È l’appello che arriva da Goletta Verde, la storica imbarcazione di
Legambiente che ha ripreso il suo viaggio lungo la Penisola per la tutela
dei mari e delle coste italiane e in questi giorni sta facendo tappa a
Cetraro.
Oggi, giovedì 7 luglio, al Centro Velico di Cetraro, alle ore 16,
Legambiente presenterà il dossier “I fanghi di depurazione: la storia
continua – A che punto è la depurazione in Calabria?”. Numeri, storie e
riflessioni illustrate da Aldo Perrotta, comitato scientifico Legambiente
Calabria; Luigi Sabatini, direttore Legambiente Calabria e Giorgio Zampetti
responsabile scientifico Legambiente.
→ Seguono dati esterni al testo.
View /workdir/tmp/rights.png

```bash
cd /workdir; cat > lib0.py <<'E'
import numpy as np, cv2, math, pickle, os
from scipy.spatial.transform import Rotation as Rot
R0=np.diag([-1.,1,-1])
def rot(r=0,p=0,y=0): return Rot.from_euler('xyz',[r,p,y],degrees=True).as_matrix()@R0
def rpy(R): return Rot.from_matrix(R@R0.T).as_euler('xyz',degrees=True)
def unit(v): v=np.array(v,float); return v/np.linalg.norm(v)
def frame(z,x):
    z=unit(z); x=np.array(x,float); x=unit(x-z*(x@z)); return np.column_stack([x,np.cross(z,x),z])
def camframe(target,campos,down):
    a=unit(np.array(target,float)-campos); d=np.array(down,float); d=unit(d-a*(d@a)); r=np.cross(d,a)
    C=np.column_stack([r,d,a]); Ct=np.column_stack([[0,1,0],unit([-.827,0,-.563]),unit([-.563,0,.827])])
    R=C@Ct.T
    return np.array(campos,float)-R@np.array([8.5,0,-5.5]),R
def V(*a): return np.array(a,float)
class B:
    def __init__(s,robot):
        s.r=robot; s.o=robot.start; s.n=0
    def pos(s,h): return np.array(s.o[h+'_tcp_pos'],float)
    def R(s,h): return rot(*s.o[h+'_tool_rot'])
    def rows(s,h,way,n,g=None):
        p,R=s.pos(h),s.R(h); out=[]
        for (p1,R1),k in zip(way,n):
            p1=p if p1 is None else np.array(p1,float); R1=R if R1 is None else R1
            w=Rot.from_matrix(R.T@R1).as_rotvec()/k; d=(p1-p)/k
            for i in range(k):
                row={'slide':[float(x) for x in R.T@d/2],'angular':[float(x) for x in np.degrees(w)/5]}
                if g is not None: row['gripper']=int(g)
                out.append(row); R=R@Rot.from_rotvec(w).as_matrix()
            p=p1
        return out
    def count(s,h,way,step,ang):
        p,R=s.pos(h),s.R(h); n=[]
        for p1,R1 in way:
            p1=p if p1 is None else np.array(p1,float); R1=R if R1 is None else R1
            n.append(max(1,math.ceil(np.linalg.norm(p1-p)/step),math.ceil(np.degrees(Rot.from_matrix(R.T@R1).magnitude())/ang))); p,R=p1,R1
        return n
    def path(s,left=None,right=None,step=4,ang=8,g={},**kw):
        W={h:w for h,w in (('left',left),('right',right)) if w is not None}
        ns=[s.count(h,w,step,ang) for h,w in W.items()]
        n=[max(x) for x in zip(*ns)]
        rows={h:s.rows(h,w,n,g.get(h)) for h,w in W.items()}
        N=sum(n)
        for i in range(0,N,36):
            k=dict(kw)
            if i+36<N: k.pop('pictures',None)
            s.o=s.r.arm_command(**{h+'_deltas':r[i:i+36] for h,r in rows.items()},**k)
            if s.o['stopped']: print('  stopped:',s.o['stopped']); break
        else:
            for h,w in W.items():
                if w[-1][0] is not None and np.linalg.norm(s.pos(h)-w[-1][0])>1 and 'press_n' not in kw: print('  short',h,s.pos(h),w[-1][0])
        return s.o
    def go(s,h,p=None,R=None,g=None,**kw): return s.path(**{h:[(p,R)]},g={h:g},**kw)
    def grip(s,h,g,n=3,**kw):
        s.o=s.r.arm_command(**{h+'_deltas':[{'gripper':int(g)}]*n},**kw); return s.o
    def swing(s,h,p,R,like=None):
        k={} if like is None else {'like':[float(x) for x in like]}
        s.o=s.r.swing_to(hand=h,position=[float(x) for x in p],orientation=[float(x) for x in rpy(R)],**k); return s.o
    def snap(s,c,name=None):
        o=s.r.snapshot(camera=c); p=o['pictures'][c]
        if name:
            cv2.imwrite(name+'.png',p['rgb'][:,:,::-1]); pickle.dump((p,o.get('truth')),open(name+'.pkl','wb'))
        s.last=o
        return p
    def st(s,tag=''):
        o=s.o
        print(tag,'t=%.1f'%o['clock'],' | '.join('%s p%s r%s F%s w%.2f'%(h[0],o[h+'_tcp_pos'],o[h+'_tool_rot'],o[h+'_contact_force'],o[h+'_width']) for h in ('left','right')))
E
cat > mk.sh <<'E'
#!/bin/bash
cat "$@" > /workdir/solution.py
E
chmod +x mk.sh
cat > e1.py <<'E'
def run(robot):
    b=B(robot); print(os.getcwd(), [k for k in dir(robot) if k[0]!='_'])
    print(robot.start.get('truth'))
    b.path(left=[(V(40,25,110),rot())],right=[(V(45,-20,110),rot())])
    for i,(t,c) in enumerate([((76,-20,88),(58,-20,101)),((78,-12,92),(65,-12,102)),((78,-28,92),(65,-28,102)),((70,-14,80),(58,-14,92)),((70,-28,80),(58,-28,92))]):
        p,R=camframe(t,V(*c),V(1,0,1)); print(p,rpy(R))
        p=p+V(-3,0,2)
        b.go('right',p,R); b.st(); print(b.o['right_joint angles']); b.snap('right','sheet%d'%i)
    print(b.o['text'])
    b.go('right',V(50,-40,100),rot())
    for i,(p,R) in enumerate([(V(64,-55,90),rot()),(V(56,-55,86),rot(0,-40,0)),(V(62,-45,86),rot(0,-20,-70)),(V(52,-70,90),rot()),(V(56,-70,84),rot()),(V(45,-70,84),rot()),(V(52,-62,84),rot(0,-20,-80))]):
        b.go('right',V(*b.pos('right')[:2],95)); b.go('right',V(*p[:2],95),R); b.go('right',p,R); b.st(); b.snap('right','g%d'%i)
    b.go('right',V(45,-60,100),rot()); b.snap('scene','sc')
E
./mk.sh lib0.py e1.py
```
Saranno presenti, inoltre, Angelo
Aita, sindaco Comune di Cetraro e Giuseppe Aieta, presidente della II
Commissione del Consiglio Regionale.
Secondo i numeri raccolti nel dossier di Legambiente, la Regione Calabria
ha una potenzialità nominale complessiva di depurazione pari a 2.786.725
abitanti equivalenti su un totale (dati Istat) di 3,7 milioni, cioè il il
75 % del totale. Un dato che però si abbassa notevolmente se si analizza la
reale capacità di trattare adeguatamente gli scarichi, secondo gli standard
previsti dalle normative europee. Stando ai numeri dell’Istat (Censimento
delle acque di giugno 2014 con dati al 2012) ad essere trattati in maniera
adeguata è il 51,5% del totale del carico generato. Criticità che si
ritrovano anche nel quadro delineato dall’ultima procedura d’infrazione
aperta nei confronti dell’Italia che comprende anche 130 agglomerati
calabresi, il 62% del totale regionale, per un totale di circa 1,3 milioni
di abitanti equivalenti (ovvero il 36%). Condanne e procedure che, stando
alle stime dell’unità di missione del Governo Italia Sicura costerebbero
alla Calabria, a partire già da quest’anno e fino al completamento degli
interventi di adeguamento richiesti, 38 milioni di euro. Oltre
l’adeguamento degli impianti rimane anche il problema del loro
sottoutilizzo. Infatti dall’analisi dei dati forniti alla Regione Calabria
emerge che alcuni impianti risultano utilizzati in maniera molto ridotta.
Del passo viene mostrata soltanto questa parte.